Тут — внезапно ворвался в зал Керенский, с видом драматическим и всё растущий в значении. Ворвался — и спешил говорить, — и, чего никогда не могло быть в этой Думе в нормальное время, — ему поспешно дали слово, в порядке ведения, оттесняя и всеобщего лидера, который, однако, спокойно уступил. И Керенский вышел говорить, даже вздрагивая от избытка знания, ответственности и решимости, — в этих вздрагиваниях как бы сбрасывая слушателям свои палящие мысли:
— Господа! Я непрерывно получаю всё новые сведения! Медлить — нельзя ни минуты! Войска — волнуются! Всё новые полки выходят на улицу! Я — немедленно беру автомобиль и еду по полкам! Я остановлю их — одним убеждением! Но мне надо знать, что я уполномочен сказать им? Могу ли я сказать, что Государственная Дума безусловно с ними? Что она становится во главе происходящего движения?
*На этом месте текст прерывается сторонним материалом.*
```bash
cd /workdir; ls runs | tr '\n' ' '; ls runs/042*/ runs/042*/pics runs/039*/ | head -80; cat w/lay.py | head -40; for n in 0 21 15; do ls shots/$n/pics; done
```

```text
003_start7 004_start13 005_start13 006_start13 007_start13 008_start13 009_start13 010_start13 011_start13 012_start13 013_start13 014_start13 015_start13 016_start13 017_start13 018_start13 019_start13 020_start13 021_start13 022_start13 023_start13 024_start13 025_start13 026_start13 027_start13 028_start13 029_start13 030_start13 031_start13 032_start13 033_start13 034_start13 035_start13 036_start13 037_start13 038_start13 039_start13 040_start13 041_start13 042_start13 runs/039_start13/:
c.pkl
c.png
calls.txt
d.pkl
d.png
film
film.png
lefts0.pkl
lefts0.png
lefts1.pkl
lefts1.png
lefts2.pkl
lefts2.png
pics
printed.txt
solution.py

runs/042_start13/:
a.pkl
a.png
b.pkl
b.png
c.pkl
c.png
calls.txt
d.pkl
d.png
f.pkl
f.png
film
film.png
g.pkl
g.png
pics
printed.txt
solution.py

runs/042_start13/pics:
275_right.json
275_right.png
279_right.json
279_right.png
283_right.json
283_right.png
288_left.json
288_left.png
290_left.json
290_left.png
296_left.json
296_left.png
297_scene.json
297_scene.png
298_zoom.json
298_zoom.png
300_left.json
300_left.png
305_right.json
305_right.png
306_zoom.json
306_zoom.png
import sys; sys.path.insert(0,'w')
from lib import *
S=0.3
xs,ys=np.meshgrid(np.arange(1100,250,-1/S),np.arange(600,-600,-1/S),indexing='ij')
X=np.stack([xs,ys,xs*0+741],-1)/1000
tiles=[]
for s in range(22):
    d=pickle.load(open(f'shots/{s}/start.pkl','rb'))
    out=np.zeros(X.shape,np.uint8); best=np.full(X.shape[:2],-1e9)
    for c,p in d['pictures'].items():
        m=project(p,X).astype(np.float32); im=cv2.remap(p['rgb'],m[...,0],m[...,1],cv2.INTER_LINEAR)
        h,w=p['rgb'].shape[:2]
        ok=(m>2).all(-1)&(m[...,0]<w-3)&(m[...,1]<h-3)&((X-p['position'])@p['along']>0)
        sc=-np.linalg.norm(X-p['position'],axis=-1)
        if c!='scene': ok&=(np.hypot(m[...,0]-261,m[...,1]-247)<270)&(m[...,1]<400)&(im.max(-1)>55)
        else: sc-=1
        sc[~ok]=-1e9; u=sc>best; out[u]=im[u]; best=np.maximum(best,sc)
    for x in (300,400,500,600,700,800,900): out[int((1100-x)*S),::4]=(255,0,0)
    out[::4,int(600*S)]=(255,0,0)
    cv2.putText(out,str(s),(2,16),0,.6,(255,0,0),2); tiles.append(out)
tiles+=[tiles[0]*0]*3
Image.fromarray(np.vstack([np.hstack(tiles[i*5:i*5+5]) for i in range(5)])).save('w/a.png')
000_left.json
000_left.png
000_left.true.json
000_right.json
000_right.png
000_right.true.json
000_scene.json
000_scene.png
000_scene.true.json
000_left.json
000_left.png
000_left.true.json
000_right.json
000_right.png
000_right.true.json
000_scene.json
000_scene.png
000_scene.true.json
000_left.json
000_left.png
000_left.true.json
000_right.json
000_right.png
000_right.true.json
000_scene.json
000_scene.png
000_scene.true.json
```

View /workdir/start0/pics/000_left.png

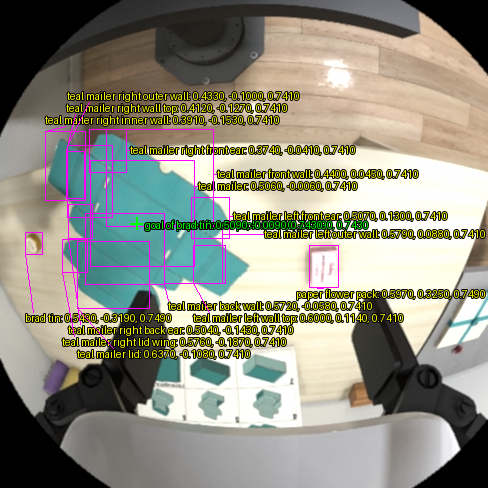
Он вздрагивал с полузакрытыми глазами, едва не покачиваясь от собственных фраз, потом разверзал веки и выбрасывал снопы огня. Сколько лет он вращался среди них — мелкий адвокат, заносливый пулемётный оратор, — и они не знали его, не понимали его полководческого, оказывается, таланта, его силы и даже властности. Теперь это вспучилось, прорезалось — и внушало изумление. И никто не возразил, почему именно он должен ехать к полкам.
Однако — и слишком много он хотел от этой Думы! Парламент — он хотел увлечь возглавить улицу, громящую толпу, освобождающую преступников?!
Совещание замялось. Не нашлось такой формы, в которой бы оно вдруг уполномочило Керенского прыгать в автомобиль и нестись по полкам.
А всё же оскорблённый пренебрежением Милюков — снова вступил и презрительно отклонил предложение Керенского: такая поездка никого не убедит, ничего не успокоит. А правильнее — выждать, ещё собрать новых сведений и тогда уже принимать решения.
И прения, едва не вывернутые из колеи, кажется опять могли потечь нормальным ходом и надолго, и Милюков, кажется, должен был оканчивать речь, хотя Керенский уже физически не мог устоять, усидеть, онеподвижиться. И нельзя представить, как бы он с собою справился, — если бы в этот момент не вбежал с криком, взъерошенный и с одним оторванным погоном начальник думской охраны. Вместо того чтоб охранять их всех — он сам просил о защите, что его убили! Он кричал, что творится невозможное у входных дверей, хотят ворваться, кого-то ранили, а его самого спрашивают, — с народом он или против?!